Having both eyes on the same side of one's head, in the NBA, is not a good thing. Some franchises still are figuring that out.
The power of players' agents is just one of myriad changes in the approach and execution of the NBA draft from its inception until now. In its infancy, each club's general manager had a few round pegs within easy reach -- the league recognized "territorial rights" to certain players, allowing a team to court fans by grabbing local or regional favorites while forfeiting its first-round pick. That's how Overbrook High's Wilt Chamberlain came home to Philadelphia in 1959, Ohio State's Jerry Lucas went to Cincinnati in '62 and, er, Michigan's Bill Buntin wound up in Detroit in '65.

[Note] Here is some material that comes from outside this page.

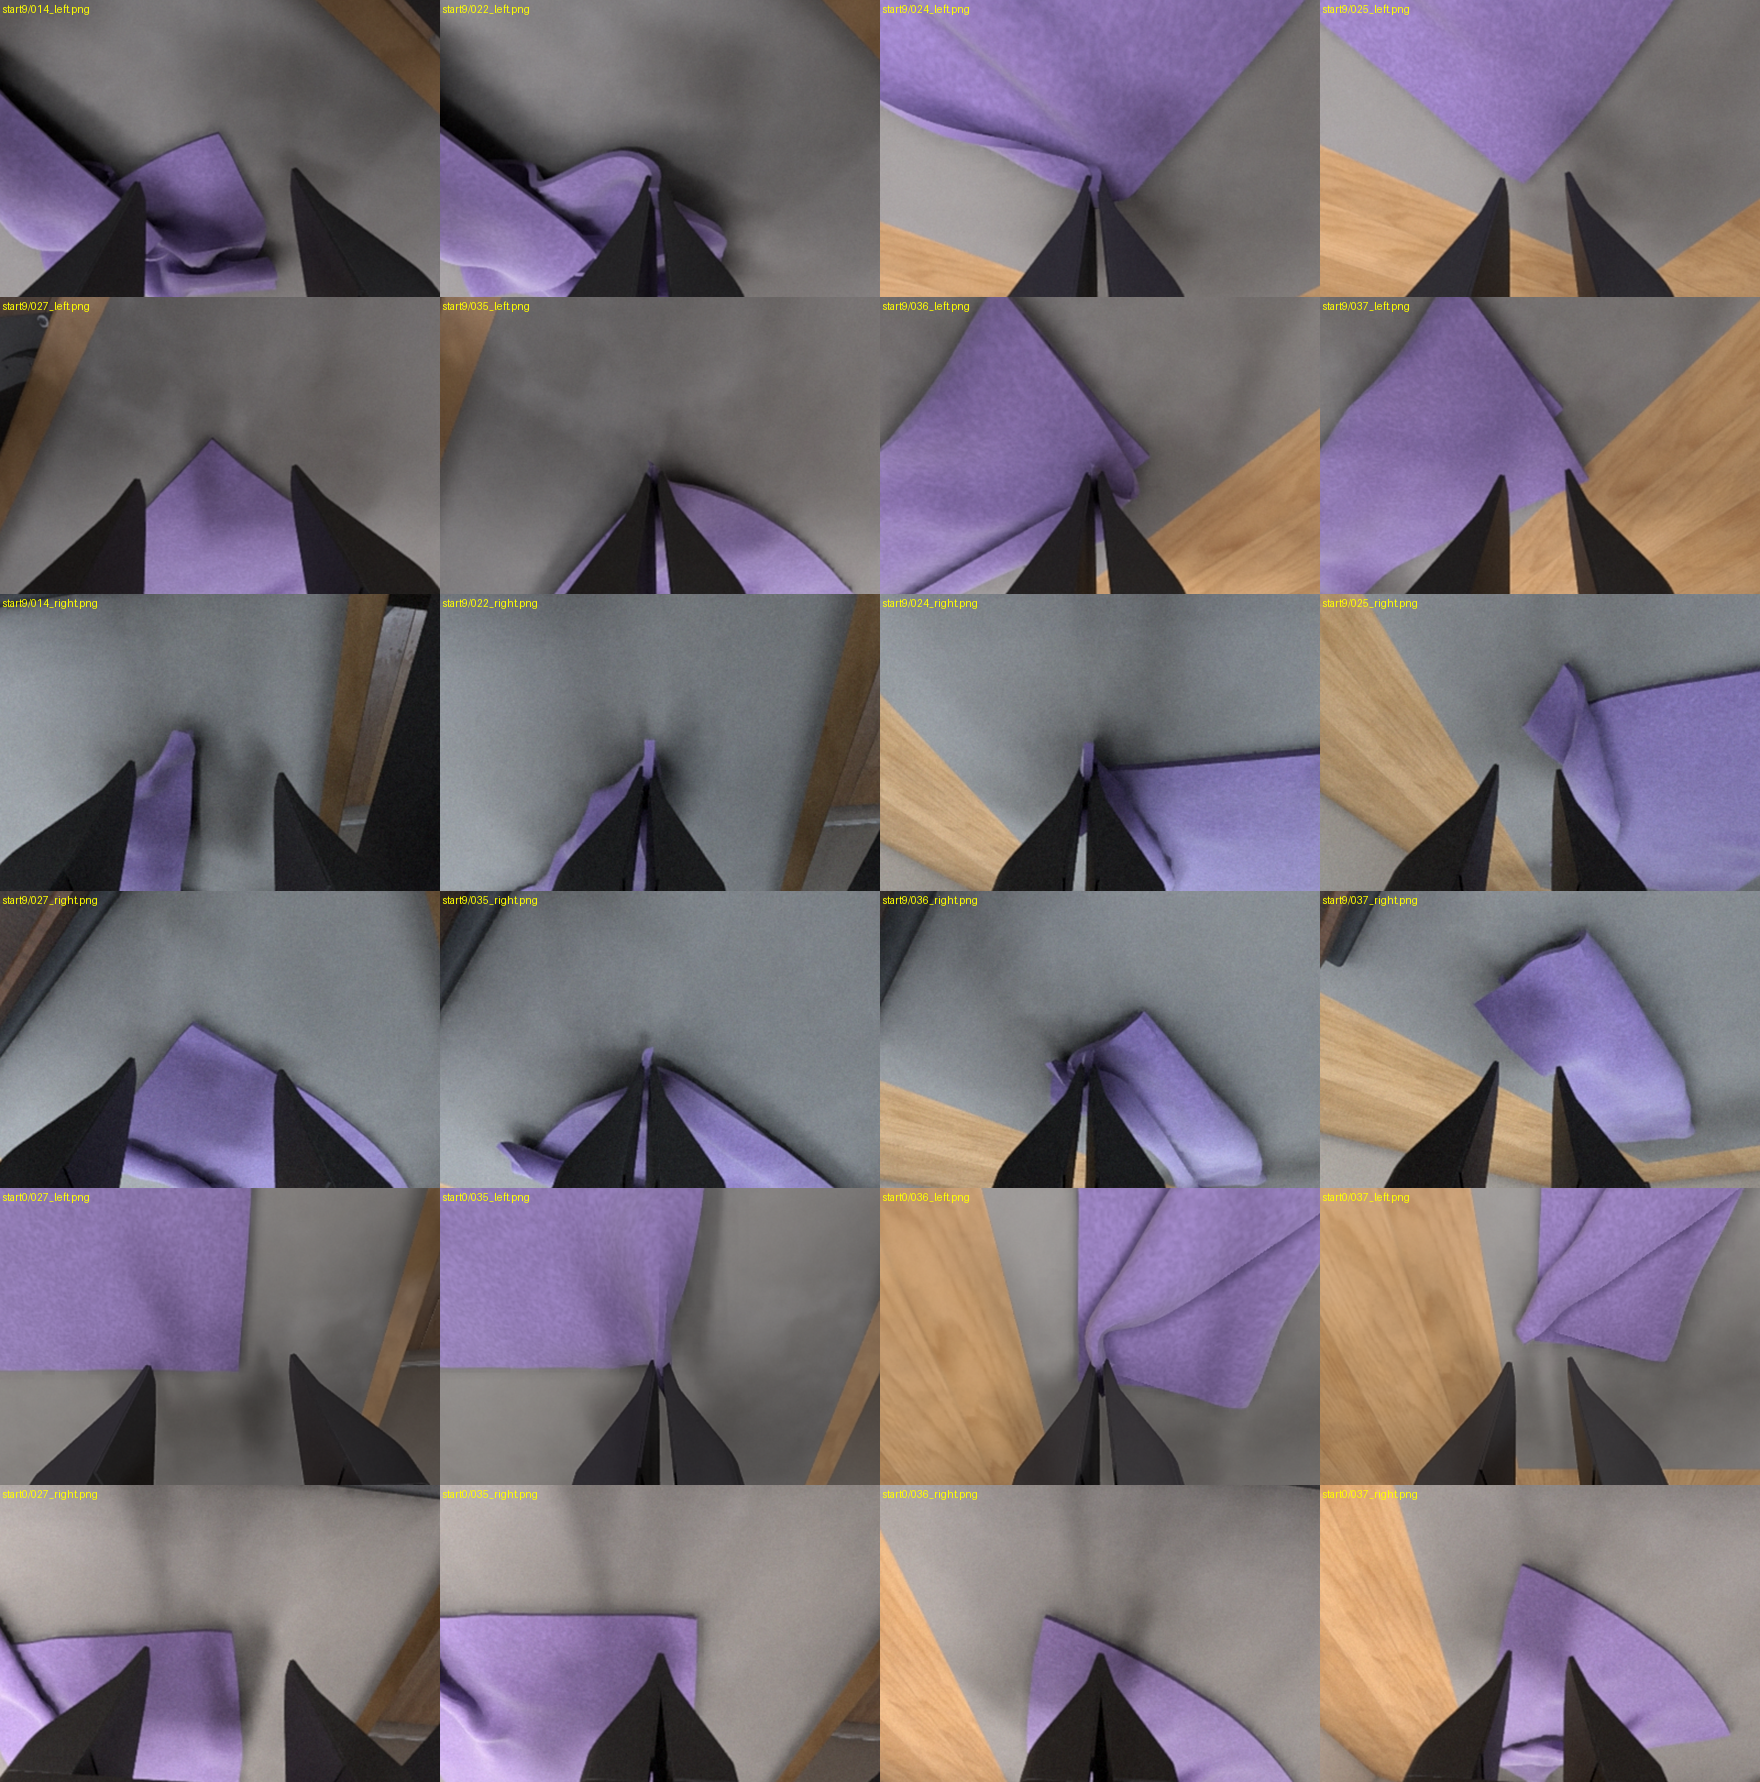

Starting in '66, the league went traditional, with teams selecting in inverse order of their records and the last-place finishers in the two divisions (later conferences) flipped a coin for the right to pick No. 1. The first few unlucky teams did OK -- Detroit called tails, lost and got Dave Bing anyway, while Baltimore landed Earl Monroe and Wes Unseld with No. 2 picks in '67 and '68, respectively. But Phoenix guessed heads in '69, the coin showed tails and the Suns selected hirsute Florida big man Neal Walk a few sad moments after Milwaukee took Lew Alcindor (Kareem Abdul-Jabbar) off the board.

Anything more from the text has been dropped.